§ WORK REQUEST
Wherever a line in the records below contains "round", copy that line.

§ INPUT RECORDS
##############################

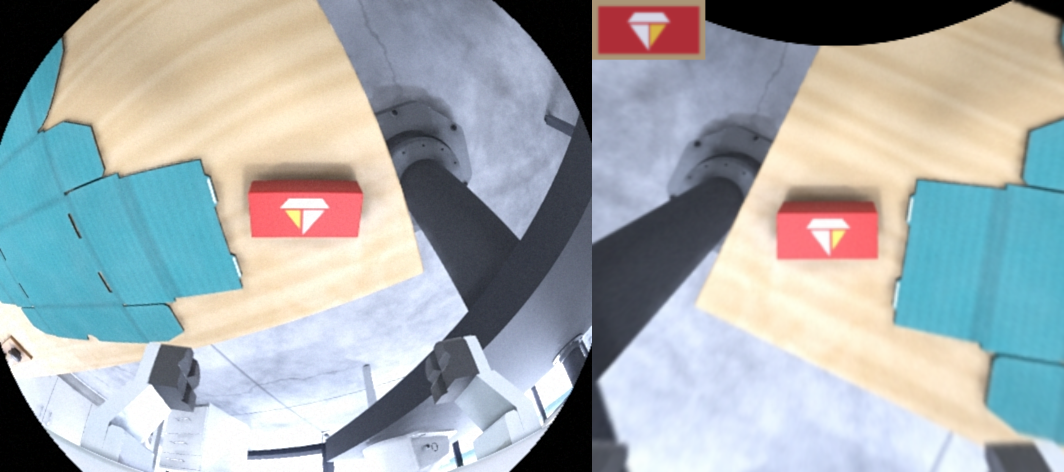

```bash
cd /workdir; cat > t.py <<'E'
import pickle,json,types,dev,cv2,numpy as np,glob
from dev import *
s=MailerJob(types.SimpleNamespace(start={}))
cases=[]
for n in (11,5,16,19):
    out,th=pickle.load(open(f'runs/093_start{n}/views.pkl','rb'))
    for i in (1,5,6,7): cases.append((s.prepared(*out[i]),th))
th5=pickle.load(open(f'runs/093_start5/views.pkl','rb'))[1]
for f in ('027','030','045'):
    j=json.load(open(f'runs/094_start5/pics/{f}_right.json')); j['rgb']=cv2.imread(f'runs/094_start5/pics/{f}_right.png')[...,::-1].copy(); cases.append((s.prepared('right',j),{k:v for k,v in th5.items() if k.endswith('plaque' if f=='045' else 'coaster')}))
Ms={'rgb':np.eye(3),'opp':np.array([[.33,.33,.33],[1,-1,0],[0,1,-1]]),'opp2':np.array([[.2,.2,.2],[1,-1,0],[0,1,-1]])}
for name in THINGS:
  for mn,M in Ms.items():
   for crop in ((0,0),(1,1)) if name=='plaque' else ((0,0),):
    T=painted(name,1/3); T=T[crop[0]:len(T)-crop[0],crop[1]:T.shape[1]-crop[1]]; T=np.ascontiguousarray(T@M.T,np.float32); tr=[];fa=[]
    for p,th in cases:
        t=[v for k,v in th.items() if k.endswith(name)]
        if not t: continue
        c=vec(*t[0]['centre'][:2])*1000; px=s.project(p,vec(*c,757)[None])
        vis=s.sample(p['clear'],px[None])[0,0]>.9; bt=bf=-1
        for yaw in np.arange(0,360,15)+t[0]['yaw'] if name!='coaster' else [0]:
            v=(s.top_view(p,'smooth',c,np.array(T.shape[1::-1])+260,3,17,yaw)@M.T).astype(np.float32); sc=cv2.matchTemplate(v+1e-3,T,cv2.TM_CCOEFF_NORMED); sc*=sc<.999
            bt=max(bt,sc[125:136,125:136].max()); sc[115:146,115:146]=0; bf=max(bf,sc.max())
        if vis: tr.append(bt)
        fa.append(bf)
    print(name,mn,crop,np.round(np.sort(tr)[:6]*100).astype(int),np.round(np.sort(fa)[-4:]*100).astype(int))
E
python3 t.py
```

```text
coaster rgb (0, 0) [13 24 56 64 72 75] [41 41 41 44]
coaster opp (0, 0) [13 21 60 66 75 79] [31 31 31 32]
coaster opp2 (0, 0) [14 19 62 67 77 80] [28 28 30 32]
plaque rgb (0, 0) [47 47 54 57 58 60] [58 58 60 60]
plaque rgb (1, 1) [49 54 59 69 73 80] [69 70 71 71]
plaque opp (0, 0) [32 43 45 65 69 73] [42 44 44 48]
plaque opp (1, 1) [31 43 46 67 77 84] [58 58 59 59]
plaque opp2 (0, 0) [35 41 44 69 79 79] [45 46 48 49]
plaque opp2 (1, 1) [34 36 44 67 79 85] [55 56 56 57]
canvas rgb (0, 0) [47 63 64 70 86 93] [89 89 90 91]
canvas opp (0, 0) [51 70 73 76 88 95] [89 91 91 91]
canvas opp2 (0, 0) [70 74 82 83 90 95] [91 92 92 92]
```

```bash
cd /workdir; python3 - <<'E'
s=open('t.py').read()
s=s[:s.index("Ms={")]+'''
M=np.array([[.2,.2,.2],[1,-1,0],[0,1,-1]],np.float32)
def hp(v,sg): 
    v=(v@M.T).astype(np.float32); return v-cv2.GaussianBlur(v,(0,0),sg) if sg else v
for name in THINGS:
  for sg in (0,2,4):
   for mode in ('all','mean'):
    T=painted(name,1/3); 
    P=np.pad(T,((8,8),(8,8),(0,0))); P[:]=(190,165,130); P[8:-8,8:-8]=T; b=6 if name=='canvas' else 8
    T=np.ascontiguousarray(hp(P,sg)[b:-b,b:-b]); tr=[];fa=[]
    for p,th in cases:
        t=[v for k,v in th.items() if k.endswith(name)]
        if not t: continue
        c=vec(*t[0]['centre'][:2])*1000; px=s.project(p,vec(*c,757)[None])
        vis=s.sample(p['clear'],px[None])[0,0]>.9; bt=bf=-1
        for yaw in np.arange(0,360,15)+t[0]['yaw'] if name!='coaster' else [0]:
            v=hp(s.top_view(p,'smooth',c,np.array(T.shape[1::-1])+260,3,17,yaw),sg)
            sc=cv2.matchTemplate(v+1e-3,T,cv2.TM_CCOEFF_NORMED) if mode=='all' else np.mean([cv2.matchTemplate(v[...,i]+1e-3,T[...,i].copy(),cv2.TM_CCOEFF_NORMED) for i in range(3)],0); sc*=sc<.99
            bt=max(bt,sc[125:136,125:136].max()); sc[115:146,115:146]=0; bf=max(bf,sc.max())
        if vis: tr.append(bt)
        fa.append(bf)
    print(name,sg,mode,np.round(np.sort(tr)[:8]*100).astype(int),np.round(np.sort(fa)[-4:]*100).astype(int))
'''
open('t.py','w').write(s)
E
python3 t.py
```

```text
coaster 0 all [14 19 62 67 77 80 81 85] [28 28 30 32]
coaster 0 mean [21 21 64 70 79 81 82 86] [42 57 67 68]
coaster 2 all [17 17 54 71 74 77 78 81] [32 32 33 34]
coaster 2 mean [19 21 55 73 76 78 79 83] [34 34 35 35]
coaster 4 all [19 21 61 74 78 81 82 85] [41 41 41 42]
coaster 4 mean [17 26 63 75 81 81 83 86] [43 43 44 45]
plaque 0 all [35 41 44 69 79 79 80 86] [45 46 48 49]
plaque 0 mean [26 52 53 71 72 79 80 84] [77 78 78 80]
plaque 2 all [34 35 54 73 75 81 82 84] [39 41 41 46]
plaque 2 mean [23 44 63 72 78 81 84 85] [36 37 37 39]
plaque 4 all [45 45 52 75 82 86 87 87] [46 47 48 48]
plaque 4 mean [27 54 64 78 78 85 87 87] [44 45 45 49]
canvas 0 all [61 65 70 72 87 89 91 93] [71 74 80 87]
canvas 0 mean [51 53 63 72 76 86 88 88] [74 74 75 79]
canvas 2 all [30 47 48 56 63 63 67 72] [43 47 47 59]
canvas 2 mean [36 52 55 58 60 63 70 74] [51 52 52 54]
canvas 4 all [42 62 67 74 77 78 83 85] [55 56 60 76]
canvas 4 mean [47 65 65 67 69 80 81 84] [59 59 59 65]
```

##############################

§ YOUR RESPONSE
    print(name,mn,crop,np.round(np.sort(tr)[:6]*100).astype(int),np.round(np.sort(fa)[-4:]*100).astype(int))
    print(name,sg,mode,np.round(np.sort(tr)[:8]*100).astype(int),np.round(np.sort(fa)[-4:]*100).astype(int))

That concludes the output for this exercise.